Seed Corn Prices of 1947

A trip back in time gives us this glimpse of a promotional mailer from the Reist Seed Company of Lancaster, Pennsylvania. Costing the company 2 cents to mail, it’s basically a simple fold of a card-stock quality of paper with black ink and a red seal. Nothing special. And it includes the actual seed prices. That kind of information today, in the year 2020, is a guarded secret. Competitive intel like that, especially if discovered early in the sales season, causes marketing specialists to drool on themselves. This particular one is dated August 15th. Announcing prices in August would be extraordinarily early for any of today’s seed corn companies.

“Free” cotton bags (1 bushel capacity) were an enticement. Certainly reusable and environmentally friendly.
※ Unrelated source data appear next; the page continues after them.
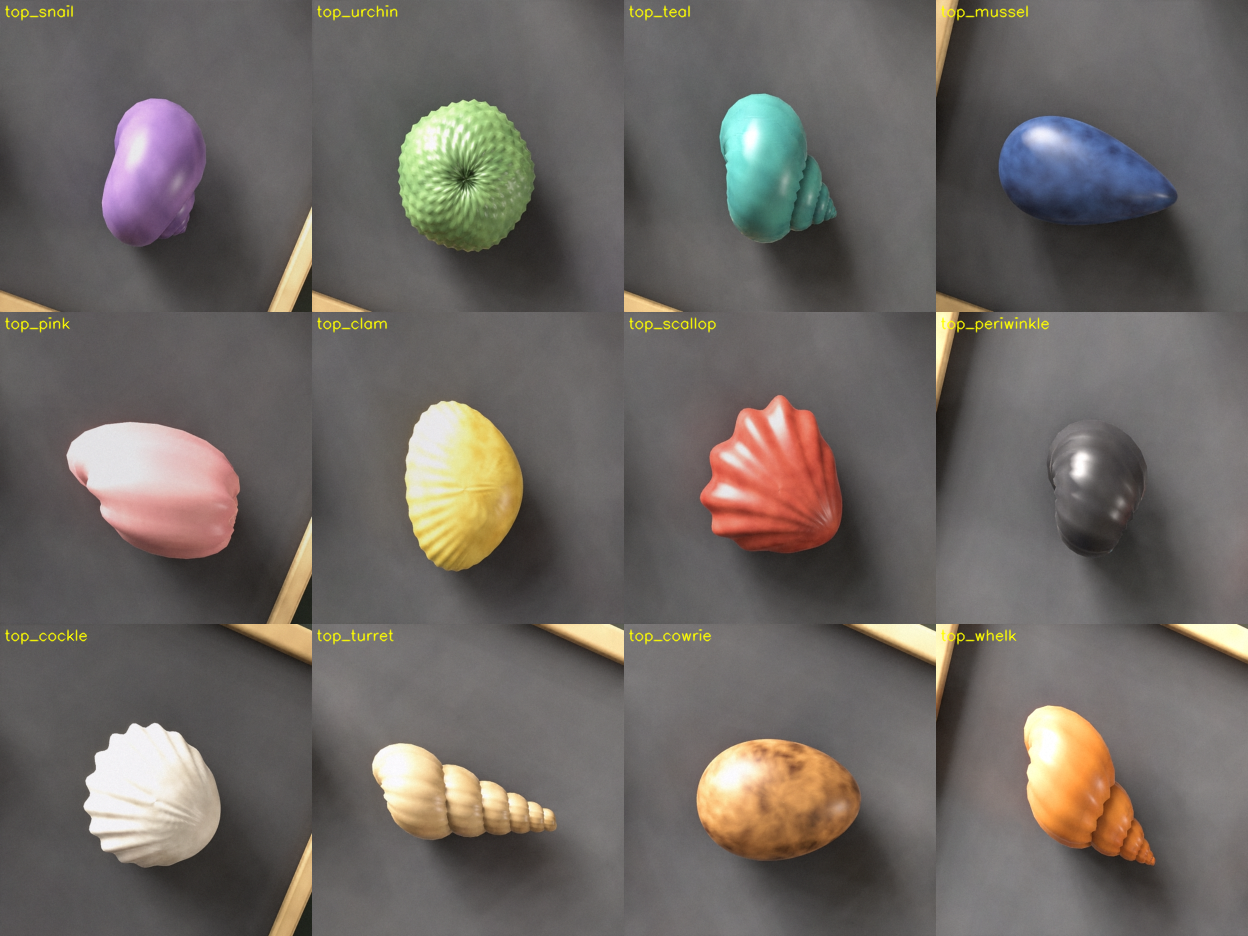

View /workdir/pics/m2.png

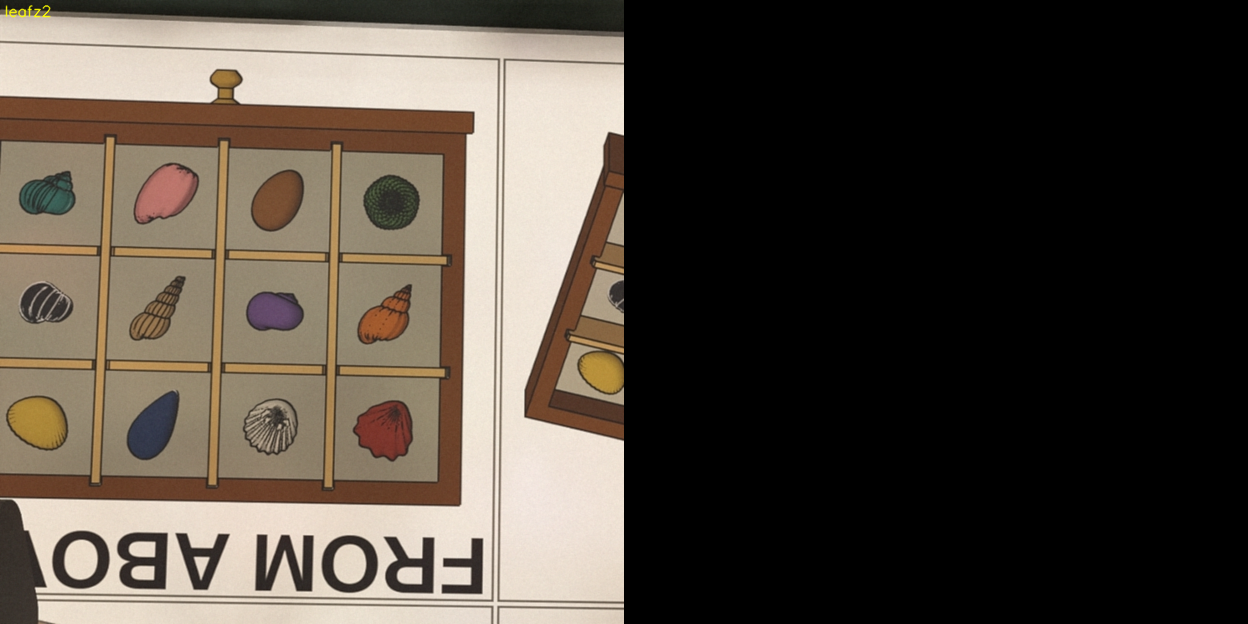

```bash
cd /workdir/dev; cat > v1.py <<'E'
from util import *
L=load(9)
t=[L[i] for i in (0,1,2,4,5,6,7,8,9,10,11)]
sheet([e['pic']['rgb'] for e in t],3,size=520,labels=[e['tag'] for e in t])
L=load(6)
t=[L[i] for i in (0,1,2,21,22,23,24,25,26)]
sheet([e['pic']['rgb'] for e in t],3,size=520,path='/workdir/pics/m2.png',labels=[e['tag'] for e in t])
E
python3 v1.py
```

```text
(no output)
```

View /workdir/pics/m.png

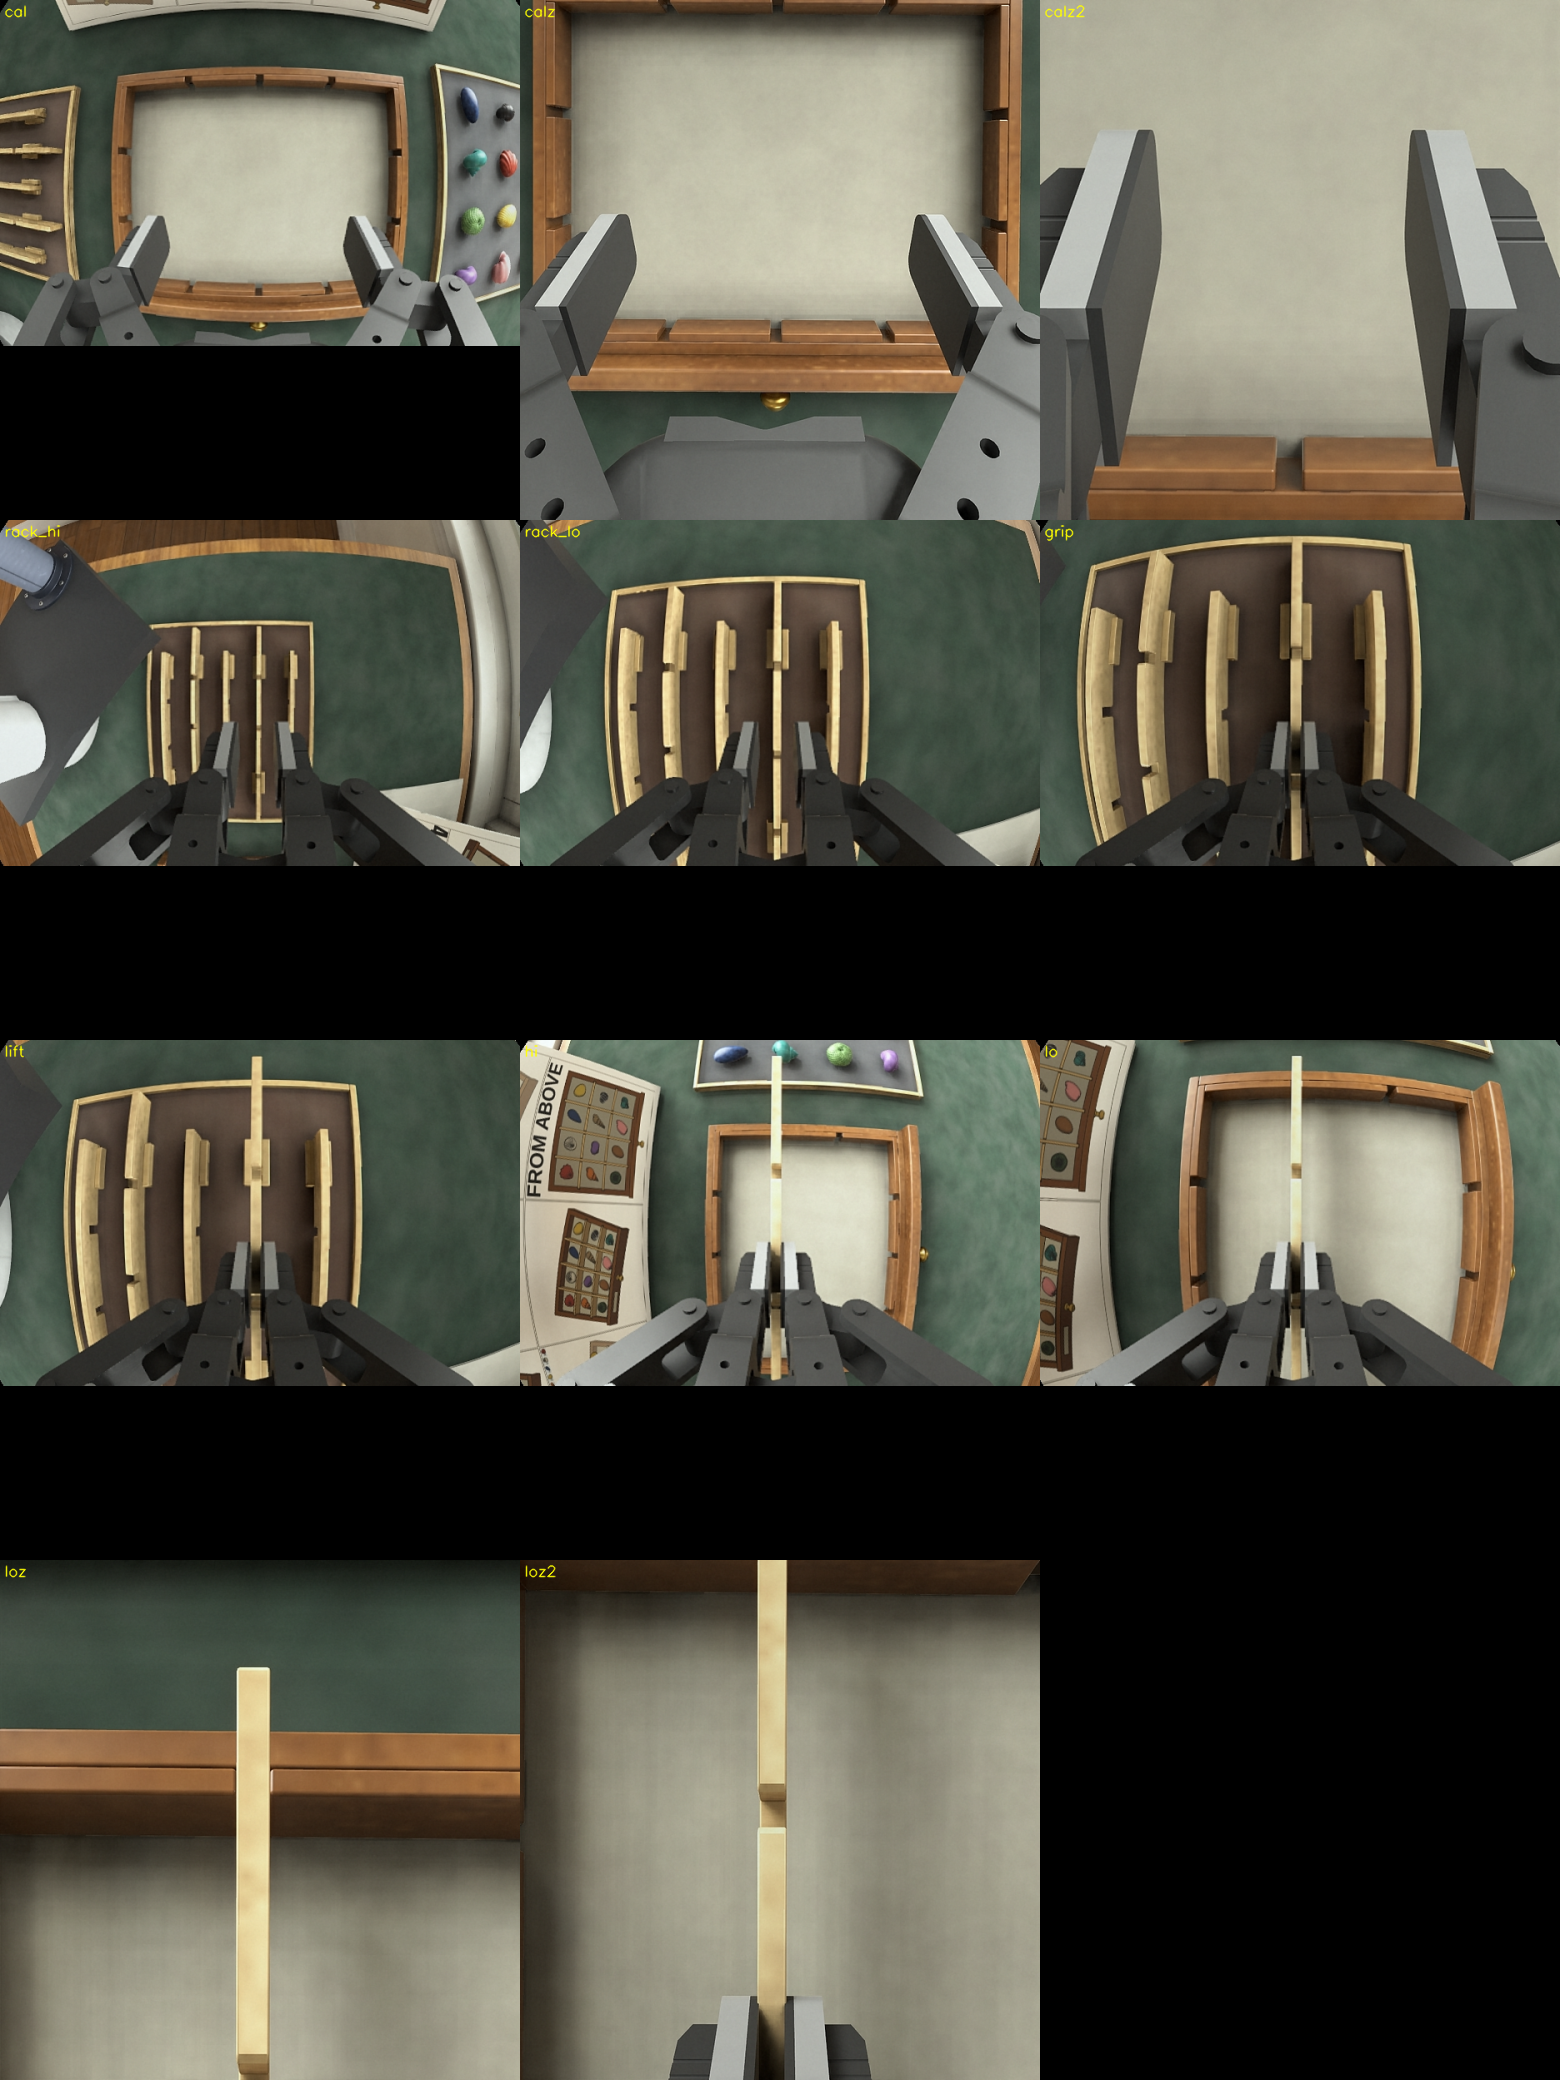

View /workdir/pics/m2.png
Notice that both open pollinated varieties and hybrids were available, but at a price difference of roughly $3 per bushel sack of seed. It was well established by the mid-1940s that significant yield increases could be realized planting hybrid seed. Perhaps the adoption curve was not quite as strong in some regions so both types were still offered after WWII. Also of interest is the availability of “early husking” varieties (this would likely include existing hybrids that have the characteristics that make an ear of corn suitable for hand husking, such as high ear placement, excellent standability and loose husks).

Lastly, the offering of formaldehyde and tobacco dust can not go unnoticed. These types of “pesticides” seem foreign today but are unique to an era that was growing by leaps and bounds in the post-war era and did so without much government oversight. I must admit, however, that I have no idea how one applies tobacco dust!

So many folks came before us. In reverence, I always find it fascinating to look back and study the progression of technology.